Hamrick’s insightful explorations of moral psychology here, as in the rest of the book, make an important contribution to what it means to lead a “non-naïve life of kindness as practical wisdom,” a life in which we are aware both of our own propensities to control others with our alleged kindnesses, and others’ propensities to exploit our genuine kindnesses (235). However, for reasons I have already discussed, the theoretical framework for his analysis of social-political unkindness and injustice, and his proposed social-political institutional remedies, are in need of the same hermeneutic scrutiny to which he subjects the theories and practices he rejects.

Endnotes

1. Consider PETA's campaign against The Tropicana Casino and Resort on behalf of the "dignity" of chickens. The casino allegedly "exploits" and "disrespects" chickens by making them play tic-tac-toe in one-hour shifts, without even ensuring that they get "quality downtime" with their families when they are not working (http://www.peta-online.org/alert/automation and http://www.foxnews.com/story July 3, 2002).

2. In 1998 and 1999, 55.5% of American adults 18 and over volunteered an average of 24 hours per month in formal organizations alone; in 2000, the figure for adults 21 and over was 44% (www.independentsector.org/programs/research/volunteer_time.html).
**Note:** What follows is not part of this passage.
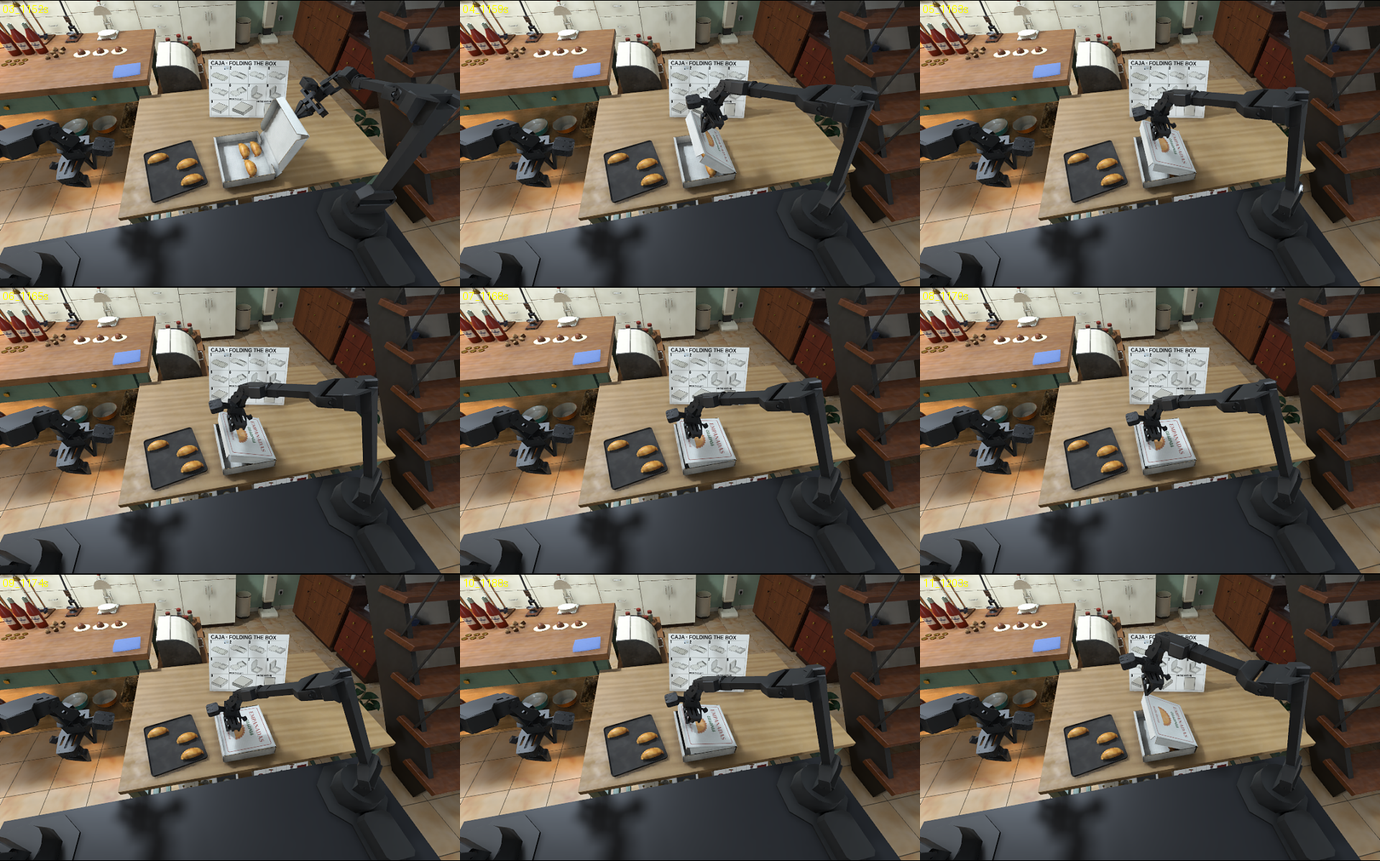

Presumably, the 2001 figures were the same as, or greater than, 2000. The dollar value of volunteer time (excluding informal volunteering) in 2001 is estimated at $248.8 billion. Figures for volunteering in Europe were unavailable.

3. Al Siebert, "Unethical Psychiatrists Misrepresent What is Known About Schizophrenia," www.successfulschizophrenia.com/welcome.shtml. The article first appeared in Journal of Ethical Human Sciences and Services (New York: Springer Publishing Company, Vol. 1, No. 2, Summer 1999), 179-89, as "Brain Disease Hypothesis for Schizophrenia Disconfirmed by All Evidence."

4. Giving USA 2002, AAFRC Trust for Philanthropy, Center on Philanthropy (Indiana University, IN, 2002).